Flexible carbonized cellulose/single-walled carbon nanotube films with high conductivity

A carbonized cellulose/single-walled carbon nanotube composite film (cell/SWCNTcarbon) was prepared with well-dispersed cellulose/SWCNT doped in N-methylmorpholine N-oxide (NMMO) monohydrate. After carbonization at 400 degrees C, the SWCNT content at electrical threshold of the cell/SWCNTcarbon nanocomposite decreased from 2 wt% to 1 wt%, and the electrical conductivity of the cell/SWCNT(1 wt%)(carbon) nanocomposite (0.6 S cm(-1)) increased by more than 6 orders of magnitude compared to that of pure carbonized cellulose (1.1x10(-7) S cm(-1)).
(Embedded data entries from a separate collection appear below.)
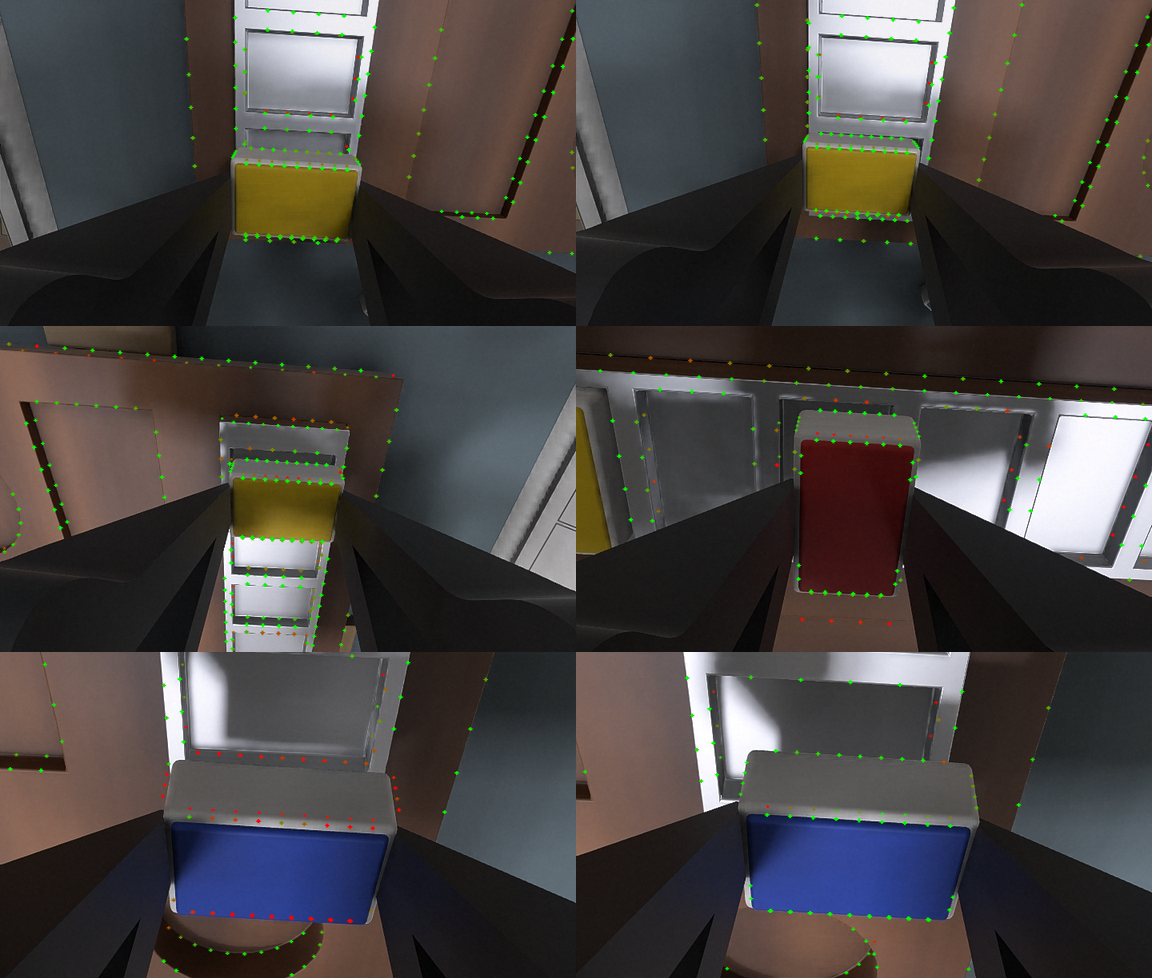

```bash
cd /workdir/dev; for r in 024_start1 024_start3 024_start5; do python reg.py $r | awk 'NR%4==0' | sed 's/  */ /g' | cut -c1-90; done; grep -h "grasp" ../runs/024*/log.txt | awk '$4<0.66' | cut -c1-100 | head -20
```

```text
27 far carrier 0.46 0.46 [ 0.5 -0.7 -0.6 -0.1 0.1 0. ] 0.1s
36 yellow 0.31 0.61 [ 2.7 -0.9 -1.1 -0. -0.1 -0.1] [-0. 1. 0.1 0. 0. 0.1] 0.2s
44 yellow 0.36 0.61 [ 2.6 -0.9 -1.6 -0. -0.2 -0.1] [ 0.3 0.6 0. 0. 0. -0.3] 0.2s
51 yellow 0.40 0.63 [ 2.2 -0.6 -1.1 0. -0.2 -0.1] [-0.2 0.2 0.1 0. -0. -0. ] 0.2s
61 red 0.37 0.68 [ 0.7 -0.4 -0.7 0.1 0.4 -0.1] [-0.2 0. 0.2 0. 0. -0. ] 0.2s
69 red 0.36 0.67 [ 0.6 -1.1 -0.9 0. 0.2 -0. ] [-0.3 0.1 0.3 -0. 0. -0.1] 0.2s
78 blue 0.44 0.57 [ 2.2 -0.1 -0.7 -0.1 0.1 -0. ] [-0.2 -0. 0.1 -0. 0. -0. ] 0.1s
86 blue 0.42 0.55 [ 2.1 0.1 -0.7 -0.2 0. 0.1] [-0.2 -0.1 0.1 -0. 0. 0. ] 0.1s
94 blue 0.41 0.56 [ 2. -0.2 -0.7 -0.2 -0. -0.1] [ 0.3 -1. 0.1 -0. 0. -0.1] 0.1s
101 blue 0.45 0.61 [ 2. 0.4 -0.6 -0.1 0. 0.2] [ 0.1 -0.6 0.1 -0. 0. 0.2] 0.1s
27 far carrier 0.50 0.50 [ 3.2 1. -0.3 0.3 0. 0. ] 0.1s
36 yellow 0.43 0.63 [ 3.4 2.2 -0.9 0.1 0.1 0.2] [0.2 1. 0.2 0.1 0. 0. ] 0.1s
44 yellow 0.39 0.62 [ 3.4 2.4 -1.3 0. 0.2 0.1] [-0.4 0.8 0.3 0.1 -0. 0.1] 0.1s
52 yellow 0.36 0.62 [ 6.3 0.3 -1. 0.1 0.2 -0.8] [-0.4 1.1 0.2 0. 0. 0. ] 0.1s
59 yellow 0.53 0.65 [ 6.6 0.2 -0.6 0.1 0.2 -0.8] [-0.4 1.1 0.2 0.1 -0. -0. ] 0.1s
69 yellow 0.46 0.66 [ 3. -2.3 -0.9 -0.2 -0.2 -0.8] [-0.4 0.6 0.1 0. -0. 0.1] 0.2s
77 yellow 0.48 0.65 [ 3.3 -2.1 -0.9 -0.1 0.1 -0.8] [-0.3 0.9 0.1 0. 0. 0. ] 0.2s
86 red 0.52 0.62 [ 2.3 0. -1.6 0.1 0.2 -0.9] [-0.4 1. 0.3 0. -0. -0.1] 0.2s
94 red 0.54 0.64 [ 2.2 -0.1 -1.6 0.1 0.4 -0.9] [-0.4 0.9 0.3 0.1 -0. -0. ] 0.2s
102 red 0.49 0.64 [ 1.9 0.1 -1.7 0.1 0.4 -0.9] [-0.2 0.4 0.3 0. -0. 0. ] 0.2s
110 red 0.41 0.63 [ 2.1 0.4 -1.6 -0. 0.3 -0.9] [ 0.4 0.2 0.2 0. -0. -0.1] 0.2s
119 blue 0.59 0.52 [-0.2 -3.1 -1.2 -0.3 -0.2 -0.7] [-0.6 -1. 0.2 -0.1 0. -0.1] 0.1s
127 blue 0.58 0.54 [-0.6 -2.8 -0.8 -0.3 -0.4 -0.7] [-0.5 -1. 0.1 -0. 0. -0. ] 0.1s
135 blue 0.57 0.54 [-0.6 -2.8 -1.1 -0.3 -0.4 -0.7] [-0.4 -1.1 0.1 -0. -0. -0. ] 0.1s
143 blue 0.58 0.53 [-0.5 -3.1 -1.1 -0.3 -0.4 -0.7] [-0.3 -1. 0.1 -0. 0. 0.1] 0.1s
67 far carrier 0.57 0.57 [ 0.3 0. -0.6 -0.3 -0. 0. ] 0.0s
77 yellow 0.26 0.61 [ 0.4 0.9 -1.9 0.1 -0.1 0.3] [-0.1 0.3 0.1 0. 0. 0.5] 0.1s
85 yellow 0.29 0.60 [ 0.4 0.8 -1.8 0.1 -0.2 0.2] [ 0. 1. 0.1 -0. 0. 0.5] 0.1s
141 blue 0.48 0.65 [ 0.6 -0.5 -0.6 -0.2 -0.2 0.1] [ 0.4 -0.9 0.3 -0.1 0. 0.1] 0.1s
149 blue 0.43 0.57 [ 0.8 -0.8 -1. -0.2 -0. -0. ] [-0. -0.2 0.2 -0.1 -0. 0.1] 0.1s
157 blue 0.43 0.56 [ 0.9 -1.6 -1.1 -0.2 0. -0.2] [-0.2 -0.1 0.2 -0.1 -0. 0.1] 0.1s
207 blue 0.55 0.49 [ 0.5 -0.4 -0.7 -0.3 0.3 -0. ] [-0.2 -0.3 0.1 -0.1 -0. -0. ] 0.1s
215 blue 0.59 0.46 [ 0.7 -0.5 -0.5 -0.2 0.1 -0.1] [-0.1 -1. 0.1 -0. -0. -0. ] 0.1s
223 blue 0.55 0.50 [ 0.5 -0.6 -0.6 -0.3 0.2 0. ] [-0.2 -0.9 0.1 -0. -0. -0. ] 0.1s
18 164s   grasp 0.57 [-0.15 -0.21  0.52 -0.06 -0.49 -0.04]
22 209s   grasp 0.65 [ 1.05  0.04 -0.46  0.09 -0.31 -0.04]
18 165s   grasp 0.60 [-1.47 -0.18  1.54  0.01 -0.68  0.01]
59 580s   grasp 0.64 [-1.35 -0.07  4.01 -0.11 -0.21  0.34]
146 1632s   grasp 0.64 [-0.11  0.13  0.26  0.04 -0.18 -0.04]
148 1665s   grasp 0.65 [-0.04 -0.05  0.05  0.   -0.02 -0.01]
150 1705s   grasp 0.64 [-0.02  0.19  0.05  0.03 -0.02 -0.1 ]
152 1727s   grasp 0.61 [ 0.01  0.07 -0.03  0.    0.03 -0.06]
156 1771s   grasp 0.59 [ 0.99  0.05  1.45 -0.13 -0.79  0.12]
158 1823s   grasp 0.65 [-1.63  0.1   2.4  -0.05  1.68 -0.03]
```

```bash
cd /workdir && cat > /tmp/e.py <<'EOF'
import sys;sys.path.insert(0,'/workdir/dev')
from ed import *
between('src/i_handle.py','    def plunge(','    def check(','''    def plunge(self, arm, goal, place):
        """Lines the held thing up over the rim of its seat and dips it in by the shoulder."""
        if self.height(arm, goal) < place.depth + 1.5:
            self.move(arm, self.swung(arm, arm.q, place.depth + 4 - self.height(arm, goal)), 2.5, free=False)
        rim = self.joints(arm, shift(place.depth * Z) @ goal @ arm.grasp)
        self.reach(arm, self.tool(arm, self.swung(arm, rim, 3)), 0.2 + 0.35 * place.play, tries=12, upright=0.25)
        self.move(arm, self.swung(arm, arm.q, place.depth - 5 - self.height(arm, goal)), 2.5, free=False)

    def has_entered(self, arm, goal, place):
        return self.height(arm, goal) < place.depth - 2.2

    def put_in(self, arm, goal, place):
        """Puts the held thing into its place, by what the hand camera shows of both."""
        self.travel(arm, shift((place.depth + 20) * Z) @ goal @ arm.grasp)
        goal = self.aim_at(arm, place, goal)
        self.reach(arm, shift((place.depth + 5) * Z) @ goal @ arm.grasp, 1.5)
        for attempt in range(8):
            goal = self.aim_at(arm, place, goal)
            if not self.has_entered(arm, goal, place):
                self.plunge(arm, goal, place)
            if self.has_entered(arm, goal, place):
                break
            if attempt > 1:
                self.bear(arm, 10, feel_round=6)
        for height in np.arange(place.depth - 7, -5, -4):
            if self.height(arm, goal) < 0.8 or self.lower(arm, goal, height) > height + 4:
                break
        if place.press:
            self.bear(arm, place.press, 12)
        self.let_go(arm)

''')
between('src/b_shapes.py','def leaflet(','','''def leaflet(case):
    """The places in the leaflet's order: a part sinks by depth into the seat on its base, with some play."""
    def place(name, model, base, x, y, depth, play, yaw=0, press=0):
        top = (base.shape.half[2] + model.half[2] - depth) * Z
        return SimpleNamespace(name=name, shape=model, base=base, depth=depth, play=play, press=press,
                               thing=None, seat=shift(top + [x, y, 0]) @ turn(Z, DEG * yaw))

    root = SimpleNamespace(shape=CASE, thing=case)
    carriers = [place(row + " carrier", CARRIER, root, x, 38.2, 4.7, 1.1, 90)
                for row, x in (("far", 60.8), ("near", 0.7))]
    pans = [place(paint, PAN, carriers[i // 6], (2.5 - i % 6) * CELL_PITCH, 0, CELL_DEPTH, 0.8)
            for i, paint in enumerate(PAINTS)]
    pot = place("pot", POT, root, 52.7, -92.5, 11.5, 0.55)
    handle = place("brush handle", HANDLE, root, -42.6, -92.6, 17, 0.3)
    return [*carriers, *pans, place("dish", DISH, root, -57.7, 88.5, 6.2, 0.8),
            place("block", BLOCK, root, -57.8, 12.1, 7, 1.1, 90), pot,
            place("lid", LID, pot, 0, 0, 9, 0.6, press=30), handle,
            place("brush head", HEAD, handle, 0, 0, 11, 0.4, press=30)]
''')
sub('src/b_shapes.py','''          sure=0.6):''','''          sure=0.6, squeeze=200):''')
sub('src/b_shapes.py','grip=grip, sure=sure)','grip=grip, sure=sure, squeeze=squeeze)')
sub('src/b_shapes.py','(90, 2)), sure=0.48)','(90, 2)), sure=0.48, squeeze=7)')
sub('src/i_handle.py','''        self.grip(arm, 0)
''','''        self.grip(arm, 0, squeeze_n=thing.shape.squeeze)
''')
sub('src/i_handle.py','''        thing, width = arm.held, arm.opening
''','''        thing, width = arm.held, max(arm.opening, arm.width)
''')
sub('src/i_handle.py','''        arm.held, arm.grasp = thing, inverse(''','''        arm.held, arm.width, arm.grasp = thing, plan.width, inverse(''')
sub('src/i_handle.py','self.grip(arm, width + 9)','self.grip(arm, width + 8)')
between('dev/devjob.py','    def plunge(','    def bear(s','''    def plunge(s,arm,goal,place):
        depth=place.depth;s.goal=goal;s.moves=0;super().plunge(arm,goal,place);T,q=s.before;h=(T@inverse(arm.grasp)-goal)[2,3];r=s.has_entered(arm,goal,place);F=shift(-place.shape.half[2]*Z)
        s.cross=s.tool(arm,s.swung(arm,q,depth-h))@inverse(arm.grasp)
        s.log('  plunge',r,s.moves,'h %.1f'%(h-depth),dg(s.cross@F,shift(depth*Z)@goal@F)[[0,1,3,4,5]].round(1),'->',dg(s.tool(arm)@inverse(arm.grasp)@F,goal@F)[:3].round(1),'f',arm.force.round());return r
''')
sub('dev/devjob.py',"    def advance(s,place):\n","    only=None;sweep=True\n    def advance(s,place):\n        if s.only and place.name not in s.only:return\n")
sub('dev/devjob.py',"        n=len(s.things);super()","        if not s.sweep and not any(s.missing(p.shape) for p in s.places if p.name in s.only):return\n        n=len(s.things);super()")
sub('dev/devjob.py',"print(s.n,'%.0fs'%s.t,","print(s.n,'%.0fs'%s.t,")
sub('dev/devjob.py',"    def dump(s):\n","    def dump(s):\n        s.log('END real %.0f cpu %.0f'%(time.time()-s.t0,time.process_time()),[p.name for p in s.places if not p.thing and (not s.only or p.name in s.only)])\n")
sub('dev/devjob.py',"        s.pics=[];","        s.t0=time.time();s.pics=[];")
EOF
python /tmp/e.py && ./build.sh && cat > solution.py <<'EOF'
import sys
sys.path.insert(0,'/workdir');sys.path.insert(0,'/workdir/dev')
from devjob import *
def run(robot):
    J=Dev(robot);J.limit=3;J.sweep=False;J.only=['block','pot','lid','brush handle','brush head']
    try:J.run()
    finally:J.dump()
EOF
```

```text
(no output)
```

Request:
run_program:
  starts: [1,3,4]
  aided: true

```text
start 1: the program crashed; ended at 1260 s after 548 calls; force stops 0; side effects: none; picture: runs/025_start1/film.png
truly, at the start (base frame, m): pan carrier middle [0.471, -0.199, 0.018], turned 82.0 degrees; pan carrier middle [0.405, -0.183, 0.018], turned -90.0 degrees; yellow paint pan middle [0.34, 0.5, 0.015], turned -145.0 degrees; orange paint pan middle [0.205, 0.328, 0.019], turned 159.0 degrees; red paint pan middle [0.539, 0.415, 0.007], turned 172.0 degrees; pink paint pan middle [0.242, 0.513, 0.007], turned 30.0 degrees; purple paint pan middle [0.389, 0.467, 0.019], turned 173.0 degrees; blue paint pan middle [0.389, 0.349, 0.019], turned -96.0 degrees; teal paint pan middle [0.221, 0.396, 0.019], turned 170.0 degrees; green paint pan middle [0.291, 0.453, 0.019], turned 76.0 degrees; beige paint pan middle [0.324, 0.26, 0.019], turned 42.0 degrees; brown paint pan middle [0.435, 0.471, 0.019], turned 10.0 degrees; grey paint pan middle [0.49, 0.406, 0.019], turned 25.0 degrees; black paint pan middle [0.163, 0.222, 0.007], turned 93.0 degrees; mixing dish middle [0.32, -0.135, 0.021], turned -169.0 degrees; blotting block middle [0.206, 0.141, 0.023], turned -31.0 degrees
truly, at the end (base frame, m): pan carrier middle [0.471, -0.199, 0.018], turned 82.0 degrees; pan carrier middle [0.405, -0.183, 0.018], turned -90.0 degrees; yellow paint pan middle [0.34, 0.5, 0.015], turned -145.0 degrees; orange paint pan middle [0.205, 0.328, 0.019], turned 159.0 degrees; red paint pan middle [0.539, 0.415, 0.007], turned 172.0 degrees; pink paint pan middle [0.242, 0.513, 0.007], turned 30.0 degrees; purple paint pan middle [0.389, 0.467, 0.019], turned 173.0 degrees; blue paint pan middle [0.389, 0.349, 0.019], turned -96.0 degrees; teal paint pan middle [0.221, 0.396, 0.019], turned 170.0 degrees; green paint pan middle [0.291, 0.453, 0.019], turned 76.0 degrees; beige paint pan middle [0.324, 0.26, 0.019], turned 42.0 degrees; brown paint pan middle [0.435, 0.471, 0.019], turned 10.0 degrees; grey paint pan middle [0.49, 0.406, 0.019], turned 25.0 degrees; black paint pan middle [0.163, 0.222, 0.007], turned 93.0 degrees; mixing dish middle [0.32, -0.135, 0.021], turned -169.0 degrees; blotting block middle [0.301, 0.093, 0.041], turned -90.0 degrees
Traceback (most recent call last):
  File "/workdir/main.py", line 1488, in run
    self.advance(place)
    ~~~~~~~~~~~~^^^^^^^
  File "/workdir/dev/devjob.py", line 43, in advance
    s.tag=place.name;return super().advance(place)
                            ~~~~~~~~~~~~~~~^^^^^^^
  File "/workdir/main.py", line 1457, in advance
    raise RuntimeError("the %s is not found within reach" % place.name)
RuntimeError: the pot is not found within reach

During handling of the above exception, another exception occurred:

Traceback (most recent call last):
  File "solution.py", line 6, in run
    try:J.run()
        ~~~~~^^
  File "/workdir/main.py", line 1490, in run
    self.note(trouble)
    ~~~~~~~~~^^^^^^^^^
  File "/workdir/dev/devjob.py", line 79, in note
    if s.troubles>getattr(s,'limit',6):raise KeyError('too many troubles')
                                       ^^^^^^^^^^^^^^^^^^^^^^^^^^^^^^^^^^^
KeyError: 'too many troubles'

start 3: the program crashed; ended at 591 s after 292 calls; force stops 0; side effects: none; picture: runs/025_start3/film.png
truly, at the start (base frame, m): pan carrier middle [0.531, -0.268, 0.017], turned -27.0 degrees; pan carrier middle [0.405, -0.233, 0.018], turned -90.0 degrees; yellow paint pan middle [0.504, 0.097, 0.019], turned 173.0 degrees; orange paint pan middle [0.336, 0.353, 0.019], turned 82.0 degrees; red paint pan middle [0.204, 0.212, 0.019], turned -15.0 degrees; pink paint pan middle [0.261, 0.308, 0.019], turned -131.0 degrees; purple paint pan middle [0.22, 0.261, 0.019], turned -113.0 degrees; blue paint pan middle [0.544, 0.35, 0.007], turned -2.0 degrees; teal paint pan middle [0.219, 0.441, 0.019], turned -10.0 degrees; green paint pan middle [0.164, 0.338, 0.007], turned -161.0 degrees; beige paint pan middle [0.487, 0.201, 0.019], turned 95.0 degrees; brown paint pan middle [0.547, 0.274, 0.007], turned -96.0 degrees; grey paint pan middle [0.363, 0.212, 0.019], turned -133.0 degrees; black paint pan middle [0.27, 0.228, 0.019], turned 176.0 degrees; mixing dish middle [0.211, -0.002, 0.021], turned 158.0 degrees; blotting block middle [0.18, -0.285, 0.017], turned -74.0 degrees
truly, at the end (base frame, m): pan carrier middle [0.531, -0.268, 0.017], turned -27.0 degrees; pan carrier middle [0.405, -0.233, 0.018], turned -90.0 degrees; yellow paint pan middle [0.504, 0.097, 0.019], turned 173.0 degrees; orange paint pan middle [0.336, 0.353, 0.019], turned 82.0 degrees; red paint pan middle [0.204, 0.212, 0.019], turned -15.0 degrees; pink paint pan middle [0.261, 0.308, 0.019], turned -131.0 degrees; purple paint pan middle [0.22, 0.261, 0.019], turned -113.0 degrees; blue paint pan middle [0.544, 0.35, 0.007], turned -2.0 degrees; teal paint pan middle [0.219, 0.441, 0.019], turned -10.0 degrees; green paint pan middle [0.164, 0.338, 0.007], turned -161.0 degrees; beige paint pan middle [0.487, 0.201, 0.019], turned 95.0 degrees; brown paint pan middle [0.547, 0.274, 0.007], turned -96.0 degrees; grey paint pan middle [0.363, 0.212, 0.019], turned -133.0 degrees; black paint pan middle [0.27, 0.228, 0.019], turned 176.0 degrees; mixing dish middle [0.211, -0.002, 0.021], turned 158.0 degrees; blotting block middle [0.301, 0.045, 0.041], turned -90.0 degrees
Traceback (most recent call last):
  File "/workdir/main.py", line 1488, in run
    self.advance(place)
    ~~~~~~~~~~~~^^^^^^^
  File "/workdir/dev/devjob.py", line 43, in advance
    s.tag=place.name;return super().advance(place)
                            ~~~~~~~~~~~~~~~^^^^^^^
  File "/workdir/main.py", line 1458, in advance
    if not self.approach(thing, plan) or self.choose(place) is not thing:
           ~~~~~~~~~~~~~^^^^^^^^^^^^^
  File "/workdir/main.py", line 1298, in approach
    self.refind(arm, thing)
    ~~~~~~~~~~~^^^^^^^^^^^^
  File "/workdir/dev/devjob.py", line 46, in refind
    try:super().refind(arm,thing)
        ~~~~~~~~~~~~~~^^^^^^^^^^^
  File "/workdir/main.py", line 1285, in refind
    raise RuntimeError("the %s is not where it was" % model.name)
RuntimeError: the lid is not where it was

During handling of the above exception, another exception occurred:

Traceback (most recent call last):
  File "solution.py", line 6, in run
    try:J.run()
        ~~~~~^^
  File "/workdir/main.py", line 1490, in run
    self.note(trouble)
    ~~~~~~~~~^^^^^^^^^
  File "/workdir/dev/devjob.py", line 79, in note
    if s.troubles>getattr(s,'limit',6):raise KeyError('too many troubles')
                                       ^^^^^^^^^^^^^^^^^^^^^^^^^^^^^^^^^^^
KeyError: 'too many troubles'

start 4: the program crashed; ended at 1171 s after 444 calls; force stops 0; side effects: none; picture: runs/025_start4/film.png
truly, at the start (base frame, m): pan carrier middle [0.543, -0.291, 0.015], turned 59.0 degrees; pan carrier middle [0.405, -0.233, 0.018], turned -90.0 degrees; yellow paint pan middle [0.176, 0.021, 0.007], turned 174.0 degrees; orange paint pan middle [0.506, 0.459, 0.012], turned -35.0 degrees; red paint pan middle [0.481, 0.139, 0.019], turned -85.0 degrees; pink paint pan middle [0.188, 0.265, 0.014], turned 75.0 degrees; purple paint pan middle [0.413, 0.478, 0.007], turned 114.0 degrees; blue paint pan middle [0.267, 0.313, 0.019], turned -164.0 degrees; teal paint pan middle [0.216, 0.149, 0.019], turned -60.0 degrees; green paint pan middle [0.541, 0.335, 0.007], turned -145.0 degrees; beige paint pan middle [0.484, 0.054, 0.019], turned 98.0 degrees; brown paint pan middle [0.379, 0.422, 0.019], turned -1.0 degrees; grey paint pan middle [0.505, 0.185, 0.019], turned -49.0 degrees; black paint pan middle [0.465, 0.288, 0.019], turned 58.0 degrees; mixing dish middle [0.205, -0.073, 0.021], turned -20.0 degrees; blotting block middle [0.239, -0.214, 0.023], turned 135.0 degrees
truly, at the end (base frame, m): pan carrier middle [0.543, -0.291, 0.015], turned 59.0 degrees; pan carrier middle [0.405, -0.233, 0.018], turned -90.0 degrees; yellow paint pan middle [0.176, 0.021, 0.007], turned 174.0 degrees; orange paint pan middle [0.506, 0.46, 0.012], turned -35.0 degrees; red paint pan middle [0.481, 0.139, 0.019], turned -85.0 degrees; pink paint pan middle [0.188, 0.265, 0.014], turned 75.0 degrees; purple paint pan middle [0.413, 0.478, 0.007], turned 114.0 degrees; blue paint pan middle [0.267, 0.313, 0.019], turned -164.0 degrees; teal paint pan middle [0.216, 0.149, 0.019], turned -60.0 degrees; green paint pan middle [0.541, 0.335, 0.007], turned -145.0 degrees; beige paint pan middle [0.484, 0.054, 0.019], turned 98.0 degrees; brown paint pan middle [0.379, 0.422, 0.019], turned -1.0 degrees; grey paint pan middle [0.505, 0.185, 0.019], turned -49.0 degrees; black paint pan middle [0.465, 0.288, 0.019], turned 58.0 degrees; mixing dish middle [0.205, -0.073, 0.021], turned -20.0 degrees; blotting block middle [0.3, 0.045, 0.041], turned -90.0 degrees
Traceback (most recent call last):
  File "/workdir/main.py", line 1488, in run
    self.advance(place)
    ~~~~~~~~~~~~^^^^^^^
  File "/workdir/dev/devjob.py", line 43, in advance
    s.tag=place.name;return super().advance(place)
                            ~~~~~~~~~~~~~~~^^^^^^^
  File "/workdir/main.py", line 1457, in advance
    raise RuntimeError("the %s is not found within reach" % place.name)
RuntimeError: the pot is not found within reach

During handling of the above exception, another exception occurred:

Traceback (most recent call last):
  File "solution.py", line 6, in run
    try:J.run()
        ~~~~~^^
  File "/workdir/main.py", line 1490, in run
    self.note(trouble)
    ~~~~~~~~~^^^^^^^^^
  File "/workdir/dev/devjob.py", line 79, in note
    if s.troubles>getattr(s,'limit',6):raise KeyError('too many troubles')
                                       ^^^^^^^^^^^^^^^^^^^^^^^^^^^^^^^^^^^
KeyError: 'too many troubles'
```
Further, it continuously increased as the carbonization temperature increased and reached 100 S cm(-1) when the cell/SWCNT(1 wt%) nanocomposite was carbonized at 1400 degrees C. This drastic increase in the electrical conductivity at low carbonization temperatures (e.g. 400 degrees C) was due to the percolation of small carbon clusters with conducting SWCNTs. The incorporated SWCNTs improved flexibility and mechanical stability during carbonization so that the cell/SWCNT(1 wt%)(carbon) nanocomposite could be bent even after carbonization at 1400 degrees C; however, the carbonized cellulose prepared using the same method was too brittle. This cell/SWCNTcarbon nanocomposite may render the eco-friendly production of flexible electrodes for various applications, including heat sink parts, electromagnetic interference shielding materials, and electronic devices, feasible.